Quando o gato entrou, percebeu, pelo seu instinto, algo errado. Percebi que farejava o ar. Levantou as orelhas, como a escutar o inaudito. Em seguida, embarafustou-se para a cozinha, em busca de algo para comer. Ela riu e foi cuidar do gato. Estava demorando a presença de mais pessoas. Só a minha e a dela não bastavam. Eu tinha dado dois ou três telefonemas. Quando o gato já ia saindo, olhando de través  e lambendo os beiços, é que começaram a chegar as primeiras caras. Familiares, amigos, curiosos, que não acreditam na morte e precisam vê-la para nela crerem. Alguém trouxe café, outros chegavam com bolachas, pães, torradas. Enquanto se conversava na sala, assuntos de mortes, histórias semelhantes, outras nem tanto, observei que ela adentrara o quarto e trancara a porta. Pela fresta da imaginação, pude vê-la num último adeus ao companheiro de todas as noites. A mão tocando-lhe o corpo inerte, acariciando lhe a barba tantas  vezes afagada, outras tantas beijada. Pude sentir sua pressão subir, abraçando o corpo de todos os tempos, de todas as glórias, a boca entreaberta para o último beijo. O homem ainda estava ali. Era preciso possuí-lo rapidamente antes eu alguém pudesse interromper...

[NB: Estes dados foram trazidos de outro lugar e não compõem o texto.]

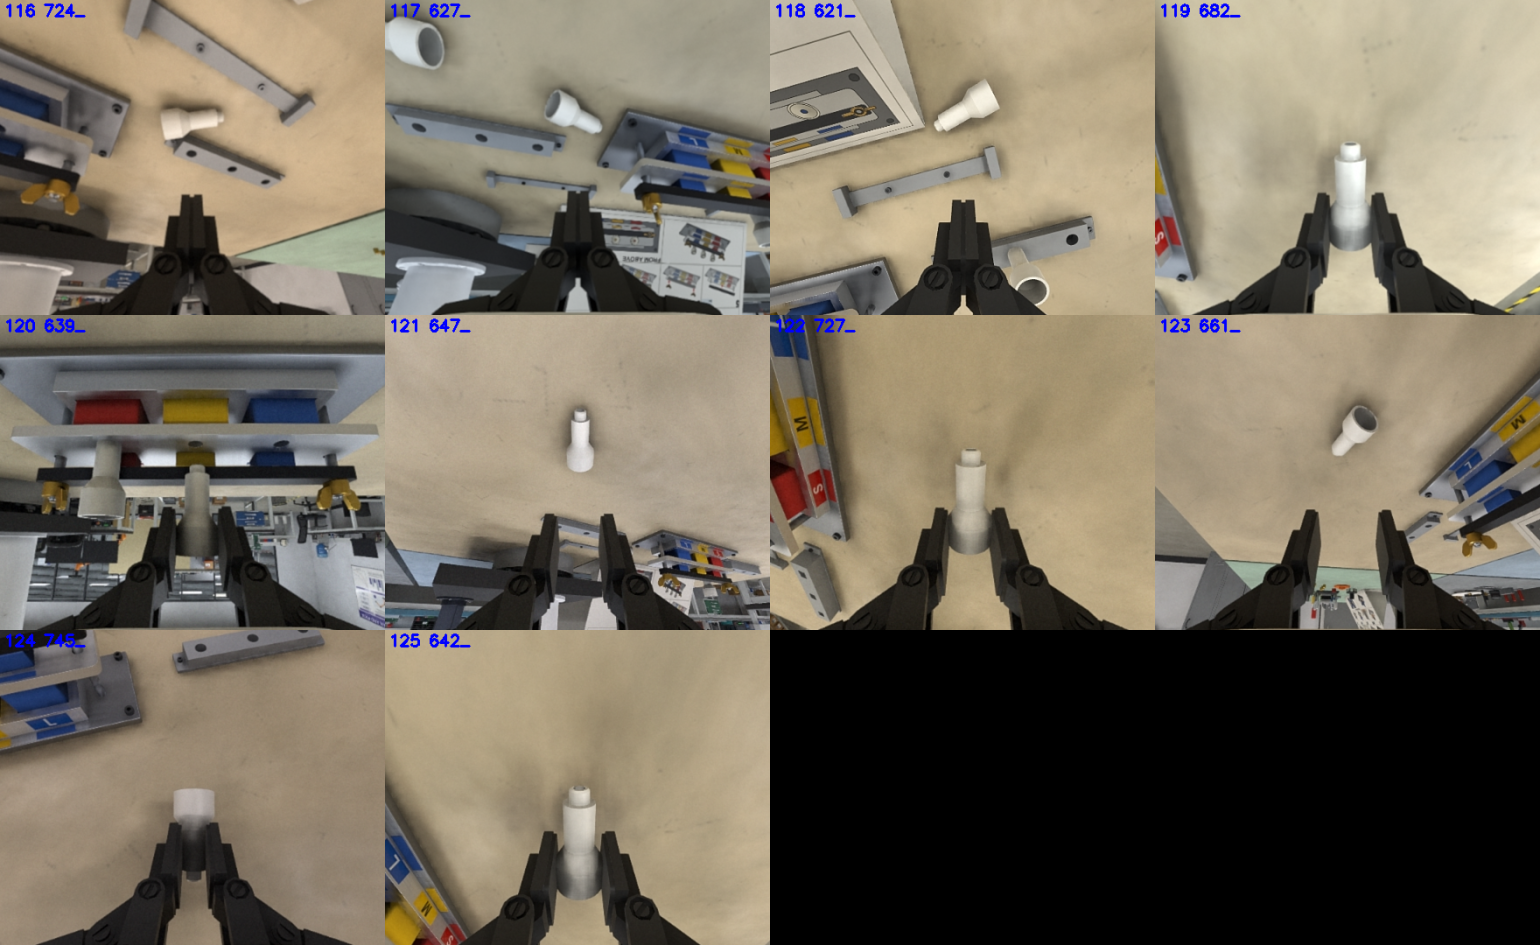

No velório estávamos na mesma posição. Era como se nada tivesse mudado, como se não tivesse tomado banho, trocado de roupa. Os olhos fitos no vazio, buscando uma explicação para o que já não precisa ser explicado. Aliás para o que nunca necessitou de explicação. Ela, de negro, acariciava o homem, antes que nada mais houvesse, antes que nada mais sentisse, antes que a vida perdesse o sentido. Até a hora estrema em que os estremos se unem finalmente.  O que é pó finalmente volte ao pó, e o que é espírito se encaminhe para os iguais.
Não houve choros, não houve cenas. Apenas o corpo descendo à terra, cercado de madeira, envolto na escura mortalha, como se não bastasse a escuridão do túmulo. Em determinado momento, não sei por quê, meus olhos buscaram os dela. E li neles uma promessa. Não uma promessa de vida, não uma promessa de carne. Mas uma promessa de almas. “Até breve, meu homem. Não saberei viver o resto de minha velhice sem os nossos dias, sem as nossas brigas, sem as nossas risadas, sem os nossos porquês. Até breve, meu amigo, a única coisa que me enlaçava à dor vivente, não está mais comigo. Não te afastes de mim, não vá muito longe. Em  breve, estaremos juntos novamente... e aí você vai me explicar a história daquele telefonema misterioso”.